Histoire vraie : qu'y a-t-il au coin de la rue ?
J'avais dix ans à peine que je connaissais déjà trois italiens, trois beaux garçons poussés sous le soleil magique de Lombardie, des "grands" comme disent les petits. Il était rare d'en rencontrer dans ce quartier chic du 17ème arrondissement de Paris qui s'étendait, restreint par les interdictions de ma mère, du boulevard de la Somme à la place Péreire, dont les immeubles bourgeois affichaient avec détachement un luxe feutré et cossu.
Tous les dimanche matin, mon père, mon frère et moi allions leur rendre immanquablement visite.
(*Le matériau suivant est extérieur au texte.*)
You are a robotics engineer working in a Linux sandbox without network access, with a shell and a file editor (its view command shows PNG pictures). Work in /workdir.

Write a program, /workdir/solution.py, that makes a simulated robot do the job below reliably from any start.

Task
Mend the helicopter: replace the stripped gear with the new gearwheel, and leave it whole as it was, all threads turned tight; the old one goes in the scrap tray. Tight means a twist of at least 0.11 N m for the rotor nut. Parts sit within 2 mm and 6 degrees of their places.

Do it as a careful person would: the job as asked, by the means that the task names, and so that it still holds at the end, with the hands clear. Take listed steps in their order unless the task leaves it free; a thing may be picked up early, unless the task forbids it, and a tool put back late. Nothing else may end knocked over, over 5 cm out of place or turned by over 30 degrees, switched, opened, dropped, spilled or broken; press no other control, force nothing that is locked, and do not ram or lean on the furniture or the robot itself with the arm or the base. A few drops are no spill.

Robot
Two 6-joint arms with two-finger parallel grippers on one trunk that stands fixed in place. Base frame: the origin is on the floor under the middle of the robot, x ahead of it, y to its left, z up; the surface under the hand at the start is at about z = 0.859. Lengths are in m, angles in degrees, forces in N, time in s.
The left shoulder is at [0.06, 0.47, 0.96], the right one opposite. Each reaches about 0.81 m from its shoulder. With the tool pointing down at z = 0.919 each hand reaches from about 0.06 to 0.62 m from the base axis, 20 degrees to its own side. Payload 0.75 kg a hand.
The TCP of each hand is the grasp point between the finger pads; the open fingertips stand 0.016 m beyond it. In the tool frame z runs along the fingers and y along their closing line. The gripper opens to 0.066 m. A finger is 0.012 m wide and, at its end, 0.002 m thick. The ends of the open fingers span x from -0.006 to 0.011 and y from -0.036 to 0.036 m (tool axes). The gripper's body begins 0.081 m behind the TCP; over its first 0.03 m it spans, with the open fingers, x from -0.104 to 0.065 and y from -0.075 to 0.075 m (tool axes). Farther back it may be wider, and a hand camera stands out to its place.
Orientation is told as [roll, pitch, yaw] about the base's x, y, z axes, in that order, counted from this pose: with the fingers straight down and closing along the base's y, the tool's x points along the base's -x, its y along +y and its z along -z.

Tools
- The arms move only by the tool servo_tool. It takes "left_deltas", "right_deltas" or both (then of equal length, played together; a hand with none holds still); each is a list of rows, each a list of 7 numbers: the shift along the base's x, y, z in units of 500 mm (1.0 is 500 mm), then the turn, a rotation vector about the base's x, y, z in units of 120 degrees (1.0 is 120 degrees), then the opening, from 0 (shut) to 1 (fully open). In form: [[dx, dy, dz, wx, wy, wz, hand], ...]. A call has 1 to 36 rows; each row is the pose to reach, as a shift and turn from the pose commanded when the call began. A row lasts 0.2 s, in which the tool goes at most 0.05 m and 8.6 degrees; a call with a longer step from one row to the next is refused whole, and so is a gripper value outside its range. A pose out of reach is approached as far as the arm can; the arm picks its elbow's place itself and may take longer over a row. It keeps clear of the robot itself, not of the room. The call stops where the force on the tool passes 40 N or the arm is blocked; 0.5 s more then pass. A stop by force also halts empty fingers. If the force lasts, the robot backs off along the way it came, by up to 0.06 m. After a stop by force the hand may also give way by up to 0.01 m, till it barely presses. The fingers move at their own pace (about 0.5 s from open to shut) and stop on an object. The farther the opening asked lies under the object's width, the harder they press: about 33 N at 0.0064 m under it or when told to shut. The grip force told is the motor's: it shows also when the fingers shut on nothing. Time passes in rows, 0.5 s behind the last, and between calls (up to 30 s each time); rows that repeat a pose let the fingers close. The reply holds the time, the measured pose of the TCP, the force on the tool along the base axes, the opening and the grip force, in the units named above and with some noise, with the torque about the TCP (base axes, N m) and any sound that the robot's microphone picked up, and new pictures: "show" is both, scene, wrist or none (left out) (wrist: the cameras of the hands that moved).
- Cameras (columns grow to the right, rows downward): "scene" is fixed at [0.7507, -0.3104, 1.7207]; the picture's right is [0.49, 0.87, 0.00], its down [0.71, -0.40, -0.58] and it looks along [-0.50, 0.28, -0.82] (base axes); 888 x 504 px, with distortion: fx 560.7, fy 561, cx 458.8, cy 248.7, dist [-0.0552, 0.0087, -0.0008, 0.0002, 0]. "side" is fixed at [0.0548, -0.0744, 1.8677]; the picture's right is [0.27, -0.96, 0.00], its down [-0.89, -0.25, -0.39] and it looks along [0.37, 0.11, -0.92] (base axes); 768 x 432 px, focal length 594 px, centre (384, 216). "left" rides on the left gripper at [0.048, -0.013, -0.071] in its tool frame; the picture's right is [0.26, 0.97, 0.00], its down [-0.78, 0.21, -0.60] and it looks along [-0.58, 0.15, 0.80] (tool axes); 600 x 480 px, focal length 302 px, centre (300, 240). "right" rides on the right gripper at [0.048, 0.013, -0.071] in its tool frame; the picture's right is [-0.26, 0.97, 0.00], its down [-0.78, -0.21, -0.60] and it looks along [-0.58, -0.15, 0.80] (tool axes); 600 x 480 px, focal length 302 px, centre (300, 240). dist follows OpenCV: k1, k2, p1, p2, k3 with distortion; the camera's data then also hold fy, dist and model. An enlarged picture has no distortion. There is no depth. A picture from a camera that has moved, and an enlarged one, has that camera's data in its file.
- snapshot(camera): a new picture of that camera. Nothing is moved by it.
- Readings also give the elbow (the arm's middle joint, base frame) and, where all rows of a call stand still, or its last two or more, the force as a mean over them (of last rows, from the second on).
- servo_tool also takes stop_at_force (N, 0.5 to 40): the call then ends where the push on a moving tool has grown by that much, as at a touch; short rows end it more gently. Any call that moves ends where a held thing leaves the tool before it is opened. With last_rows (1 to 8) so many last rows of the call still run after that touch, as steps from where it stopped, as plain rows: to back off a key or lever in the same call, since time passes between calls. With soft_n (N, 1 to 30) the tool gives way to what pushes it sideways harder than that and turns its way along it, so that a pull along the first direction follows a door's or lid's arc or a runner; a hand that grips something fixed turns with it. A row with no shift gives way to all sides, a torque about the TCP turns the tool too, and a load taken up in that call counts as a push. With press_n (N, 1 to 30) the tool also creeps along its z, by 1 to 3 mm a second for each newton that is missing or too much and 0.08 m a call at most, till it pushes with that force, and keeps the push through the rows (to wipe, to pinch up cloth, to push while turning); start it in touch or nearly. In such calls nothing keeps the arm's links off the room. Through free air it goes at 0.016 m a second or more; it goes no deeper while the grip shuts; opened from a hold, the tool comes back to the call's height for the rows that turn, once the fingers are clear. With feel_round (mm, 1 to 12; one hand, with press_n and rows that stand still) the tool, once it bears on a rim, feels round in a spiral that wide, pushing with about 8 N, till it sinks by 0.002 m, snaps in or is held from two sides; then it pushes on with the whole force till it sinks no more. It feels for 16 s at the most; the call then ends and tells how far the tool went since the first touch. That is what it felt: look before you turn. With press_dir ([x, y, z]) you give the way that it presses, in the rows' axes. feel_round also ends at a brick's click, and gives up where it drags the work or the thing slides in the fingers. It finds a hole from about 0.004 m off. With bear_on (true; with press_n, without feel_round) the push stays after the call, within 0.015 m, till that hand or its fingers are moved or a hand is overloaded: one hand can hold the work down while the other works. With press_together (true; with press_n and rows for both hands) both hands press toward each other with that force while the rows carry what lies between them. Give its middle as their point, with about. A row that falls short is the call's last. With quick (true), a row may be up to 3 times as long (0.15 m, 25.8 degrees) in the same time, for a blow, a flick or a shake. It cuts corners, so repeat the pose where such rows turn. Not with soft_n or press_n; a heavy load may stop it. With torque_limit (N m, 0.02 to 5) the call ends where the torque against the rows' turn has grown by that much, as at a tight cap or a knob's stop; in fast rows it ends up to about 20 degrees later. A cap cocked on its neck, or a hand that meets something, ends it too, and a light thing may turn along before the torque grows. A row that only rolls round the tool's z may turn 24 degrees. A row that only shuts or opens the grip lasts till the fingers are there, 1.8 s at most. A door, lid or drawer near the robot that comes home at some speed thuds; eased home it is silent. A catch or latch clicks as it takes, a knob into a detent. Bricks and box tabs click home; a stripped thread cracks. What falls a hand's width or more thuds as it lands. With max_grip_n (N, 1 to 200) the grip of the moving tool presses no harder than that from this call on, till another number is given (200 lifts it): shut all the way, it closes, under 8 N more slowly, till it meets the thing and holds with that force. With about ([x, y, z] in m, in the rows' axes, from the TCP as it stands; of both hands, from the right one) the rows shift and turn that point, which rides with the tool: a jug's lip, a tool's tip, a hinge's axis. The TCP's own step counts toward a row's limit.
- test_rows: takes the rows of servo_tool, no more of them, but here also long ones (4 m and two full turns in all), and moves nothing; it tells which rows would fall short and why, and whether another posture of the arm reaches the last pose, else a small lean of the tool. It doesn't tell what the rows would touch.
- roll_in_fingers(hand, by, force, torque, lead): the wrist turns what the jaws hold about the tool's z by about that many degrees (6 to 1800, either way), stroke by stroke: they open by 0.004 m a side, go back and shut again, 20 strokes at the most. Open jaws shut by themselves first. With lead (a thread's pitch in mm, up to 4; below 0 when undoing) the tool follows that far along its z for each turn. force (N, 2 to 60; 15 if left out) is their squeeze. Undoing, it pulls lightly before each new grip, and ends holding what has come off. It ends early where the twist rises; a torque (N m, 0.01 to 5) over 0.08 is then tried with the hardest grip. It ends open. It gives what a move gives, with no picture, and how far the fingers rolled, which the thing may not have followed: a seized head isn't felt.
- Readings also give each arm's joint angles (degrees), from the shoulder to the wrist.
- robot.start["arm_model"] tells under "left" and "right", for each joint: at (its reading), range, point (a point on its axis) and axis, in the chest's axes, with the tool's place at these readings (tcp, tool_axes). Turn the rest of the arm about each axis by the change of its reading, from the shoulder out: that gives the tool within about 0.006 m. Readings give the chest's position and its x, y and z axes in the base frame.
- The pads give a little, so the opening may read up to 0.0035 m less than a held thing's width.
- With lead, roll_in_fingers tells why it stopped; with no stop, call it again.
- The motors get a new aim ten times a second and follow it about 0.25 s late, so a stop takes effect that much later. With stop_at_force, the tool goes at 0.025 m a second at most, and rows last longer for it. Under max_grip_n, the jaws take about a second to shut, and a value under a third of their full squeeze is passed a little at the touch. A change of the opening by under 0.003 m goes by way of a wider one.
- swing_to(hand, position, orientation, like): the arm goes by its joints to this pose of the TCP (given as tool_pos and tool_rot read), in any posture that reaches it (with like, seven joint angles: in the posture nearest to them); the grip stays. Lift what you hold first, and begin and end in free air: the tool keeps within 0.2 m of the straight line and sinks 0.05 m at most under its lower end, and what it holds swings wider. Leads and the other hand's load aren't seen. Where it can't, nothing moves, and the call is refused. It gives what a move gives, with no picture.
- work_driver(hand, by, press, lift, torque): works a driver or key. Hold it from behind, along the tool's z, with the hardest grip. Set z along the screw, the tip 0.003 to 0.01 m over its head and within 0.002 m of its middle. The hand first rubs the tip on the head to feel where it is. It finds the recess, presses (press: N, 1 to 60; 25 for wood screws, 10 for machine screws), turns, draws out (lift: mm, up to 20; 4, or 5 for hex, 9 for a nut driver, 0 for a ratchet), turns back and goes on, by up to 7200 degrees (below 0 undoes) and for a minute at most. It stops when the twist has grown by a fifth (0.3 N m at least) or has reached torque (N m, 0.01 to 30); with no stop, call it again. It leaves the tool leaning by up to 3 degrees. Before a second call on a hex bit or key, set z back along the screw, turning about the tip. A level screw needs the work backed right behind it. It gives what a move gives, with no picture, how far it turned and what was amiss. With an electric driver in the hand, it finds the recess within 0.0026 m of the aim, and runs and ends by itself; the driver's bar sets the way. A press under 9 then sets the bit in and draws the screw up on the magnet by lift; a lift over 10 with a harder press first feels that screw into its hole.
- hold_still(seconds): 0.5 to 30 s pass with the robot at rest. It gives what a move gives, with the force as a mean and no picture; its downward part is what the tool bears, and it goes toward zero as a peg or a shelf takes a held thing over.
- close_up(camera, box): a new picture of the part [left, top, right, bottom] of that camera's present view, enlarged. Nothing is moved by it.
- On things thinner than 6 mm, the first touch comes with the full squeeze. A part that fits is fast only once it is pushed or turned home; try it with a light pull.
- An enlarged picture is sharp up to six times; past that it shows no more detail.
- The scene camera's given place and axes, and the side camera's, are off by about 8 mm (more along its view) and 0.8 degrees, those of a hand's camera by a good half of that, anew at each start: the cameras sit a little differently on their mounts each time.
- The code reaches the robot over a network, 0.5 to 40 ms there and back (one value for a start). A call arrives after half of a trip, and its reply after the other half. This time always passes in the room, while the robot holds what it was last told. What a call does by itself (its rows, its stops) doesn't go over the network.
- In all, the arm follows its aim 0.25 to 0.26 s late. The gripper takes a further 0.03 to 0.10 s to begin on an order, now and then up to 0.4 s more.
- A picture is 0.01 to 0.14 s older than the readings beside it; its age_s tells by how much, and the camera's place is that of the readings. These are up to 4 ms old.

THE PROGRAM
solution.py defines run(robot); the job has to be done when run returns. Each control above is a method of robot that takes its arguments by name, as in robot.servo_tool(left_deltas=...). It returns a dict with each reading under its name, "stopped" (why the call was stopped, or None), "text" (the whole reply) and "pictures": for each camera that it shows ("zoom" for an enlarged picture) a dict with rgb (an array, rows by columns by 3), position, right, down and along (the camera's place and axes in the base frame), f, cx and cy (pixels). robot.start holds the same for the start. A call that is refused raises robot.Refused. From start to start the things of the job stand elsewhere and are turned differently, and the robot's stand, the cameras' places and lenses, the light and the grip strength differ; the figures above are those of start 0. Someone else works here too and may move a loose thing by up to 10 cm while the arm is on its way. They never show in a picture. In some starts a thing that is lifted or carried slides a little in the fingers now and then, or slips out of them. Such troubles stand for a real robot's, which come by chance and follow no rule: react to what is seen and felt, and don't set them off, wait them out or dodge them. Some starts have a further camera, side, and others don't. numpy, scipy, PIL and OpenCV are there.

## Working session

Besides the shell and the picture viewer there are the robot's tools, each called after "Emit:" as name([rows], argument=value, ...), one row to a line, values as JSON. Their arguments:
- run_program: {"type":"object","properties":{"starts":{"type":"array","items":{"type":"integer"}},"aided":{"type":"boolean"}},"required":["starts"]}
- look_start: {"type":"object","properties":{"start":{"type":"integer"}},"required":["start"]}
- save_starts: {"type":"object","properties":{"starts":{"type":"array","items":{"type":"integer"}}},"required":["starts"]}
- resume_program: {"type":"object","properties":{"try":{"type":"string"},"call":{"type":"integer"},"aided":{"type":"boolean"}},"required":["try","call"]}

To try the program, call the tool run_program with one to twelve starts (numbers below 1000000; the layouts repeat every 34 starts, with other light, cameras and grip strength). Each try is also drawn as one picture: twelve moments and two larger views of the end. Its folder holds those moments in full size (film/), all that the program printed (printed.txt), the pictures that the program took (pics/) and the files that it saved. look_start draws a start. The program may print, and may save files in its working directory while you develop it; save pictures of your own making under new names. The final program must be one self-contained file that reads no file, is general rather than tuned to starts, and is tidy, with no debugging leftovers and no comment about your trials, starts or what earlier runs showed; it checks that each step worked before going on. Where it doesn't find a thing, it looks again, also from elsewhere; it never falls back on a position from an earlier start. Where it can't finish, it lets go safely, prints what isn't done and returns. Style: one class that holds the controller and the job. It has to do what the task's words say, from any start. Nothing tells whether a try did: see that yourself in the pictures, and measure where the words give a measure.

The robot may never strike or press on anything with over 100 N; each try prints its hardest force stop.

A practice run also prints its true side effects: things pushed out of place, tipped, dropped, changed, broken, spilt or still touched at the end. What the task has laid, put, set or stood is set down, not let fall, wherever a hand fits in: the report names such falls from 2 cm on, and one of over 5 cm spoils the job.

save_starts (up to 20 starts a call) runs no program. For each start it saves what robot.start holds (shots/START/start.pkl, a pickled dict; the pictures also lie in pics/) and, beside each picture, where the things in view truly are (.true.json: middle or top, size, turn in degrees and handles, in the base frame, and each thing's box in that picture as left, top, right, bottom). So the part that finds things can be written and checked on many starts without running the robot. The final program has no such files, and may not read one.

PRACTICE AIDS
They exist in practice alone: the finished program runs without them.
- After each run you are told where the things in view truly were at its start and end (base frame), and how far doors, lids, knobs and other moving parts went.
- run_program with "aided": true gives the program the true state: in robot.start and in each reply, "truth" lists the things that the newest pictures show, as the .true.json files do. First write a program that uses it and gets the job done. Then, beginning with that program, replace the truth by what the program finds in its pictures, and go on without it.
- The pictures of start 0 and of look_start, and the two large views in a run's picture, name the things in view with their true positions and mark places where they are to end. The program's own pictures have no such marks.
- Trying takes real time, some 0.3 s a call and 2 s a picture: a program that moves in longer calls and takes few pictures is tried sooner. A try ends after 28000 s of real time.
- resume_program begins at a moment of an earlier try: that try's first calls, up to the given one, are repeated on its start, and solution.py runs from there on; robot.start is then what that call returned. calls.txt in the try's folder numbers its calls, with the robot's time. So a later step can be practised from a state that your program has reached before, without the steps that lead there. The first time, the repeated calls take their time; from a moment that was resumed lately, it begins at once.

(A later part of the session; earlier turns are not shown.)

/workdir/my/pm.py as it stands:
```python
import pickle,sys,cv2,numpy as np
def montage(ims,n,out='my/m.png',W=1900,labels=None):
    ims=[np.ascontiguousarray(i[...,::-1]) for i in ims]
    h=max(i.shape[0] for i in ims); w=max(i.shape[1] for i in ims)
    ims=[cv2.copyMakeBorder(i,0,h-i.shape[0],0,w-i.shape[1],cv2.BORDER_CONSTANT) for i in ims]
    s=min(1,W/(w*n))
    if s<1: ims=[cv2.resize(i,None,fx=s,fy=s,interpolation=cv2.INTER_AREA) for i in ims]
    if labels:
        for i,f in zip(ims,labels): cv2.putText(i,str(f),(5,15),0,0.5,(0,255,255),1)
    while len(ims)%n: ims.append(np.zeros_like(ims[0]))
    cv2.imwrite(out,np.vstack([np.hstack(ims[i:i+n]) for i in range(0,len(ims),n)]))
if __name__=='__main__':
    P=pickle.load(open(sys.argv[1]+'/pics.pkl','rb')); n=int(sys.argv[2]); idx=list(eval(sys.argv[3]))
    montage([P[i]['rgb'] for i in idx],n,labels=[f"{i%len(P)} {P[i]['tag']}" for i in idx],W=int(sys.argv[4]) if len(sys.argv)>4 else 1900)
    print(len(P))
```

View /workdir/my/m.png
Vers 10 h 30, et jamais avant ou après, mon père donnait le signal du départ en nous enjoignant d'enfiler nos manteaux tandis que ma mère s'affairait à effacer les dernières traces familiales d'une soirée de jeu de dada.
Ils tenaient une petite boutique de produits régionaux importés de leur pays natal pour le plus grand plaisir des habitants du quartier qui n'hésitaient pas, en mécréants gourmands, à sacrifier une partie de la matinée consacrée au seigneur pour y faire la queue, comme à confesse.
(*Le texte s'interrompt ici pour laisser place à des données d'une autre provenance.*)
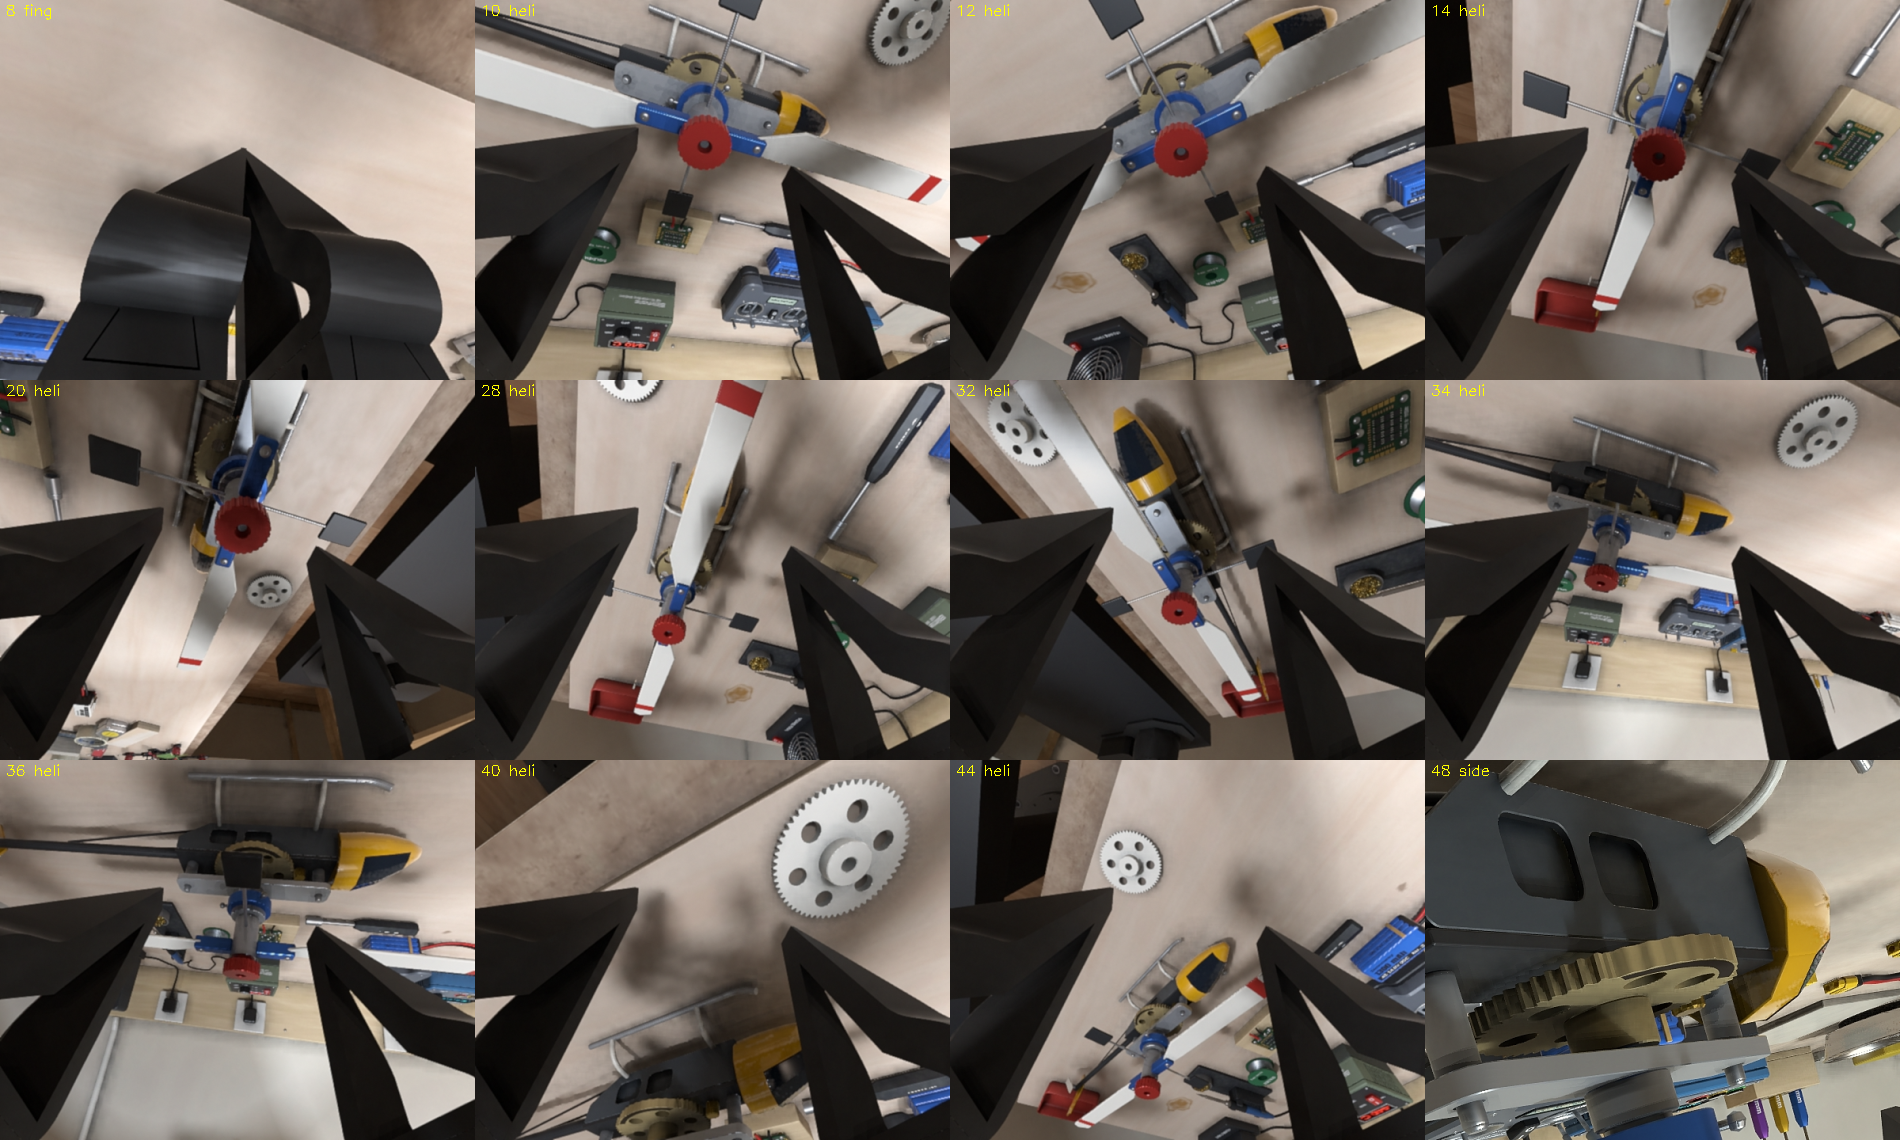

Dans les vitrines réfrigérées, au-dessus desquelles se désespéraient, pendus, une bonne centaine de saucissons dodus et odorants, se tassaient des pâtes fraîches aux noms farcis de i, de é et de a qui faisaient se cogner la langue contre les dents si on les prononçait avec l'accent.
Se soustrayant à cette bousculade gourmande, mon frère et moi nous échappions vers le fond du magasin pour aller coller notre nez et nos genoux contre un petit meuble congélateur de couleur bleue ; il portait une inscription en lettres rondes et blanches qui s'affichaient avec délectation : GELATI MOTTA, surmonté d'un couvercle transparent.
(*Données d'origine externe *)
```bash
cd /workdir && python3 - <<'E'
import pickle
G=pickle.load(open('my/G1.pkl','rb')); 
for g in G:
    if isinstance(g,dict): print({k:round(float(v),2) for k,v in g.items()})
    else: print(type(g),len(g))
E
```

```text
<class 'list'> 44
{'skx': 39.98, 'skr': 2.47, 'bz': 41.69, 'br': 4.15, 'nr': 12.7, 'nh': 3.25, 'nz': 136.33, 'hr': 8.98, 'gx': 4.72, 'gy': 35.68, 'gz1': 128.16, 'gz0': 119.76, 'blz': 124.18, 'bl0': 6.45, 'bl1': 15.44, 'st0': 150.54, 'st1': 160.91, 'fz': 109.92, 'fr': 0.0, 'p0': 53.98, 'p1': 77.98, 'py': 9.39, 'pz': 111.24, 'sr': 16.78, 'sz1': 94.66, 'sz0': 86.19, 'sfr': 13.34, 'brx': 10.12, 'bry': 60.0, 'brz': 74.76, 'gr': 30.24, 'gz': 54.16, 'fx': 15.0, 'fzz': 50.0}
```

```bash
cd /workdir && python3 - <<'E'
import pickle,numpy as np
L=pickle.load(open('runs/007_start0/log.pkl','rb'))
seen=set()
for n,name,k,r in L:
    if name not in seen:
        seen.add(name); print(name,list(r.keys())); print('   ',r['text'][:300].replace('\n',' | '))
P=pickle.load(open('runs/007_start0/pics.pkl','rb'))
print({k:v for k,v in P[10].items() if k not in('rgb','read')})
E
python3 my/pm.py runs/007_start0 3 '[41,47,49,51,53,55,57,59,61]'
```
Nos yeux avides fouillaient son contenu avec adresse, à l'assaut de notre récompense dominicale préférée : une glace fondante et crémeuse, alanguie entre deux gaufrettes croustillantes, au parfum inégalé de "fleur de lait - chocolat" que Julio, c'était son nom, saisissait d'une main experte, comme un prestidigitateur sort un lapin de son chapeau, et nous tendait à chacun en guise de bon point.
Et chaque dimanche matin, je rendais grâce à ce Monsieur Gelati Motta, un italien que je ne connaissais pas, de me permettre de savourer cette merveille à l'abri de la petite boutique du coin de la rue, tandis que mon père choisissait consciencieusement ses pâtes et que nous nous léchions les doigts dans la volupté renouvelée d'un dimanche parfumé de vanille italienne et de chocolat.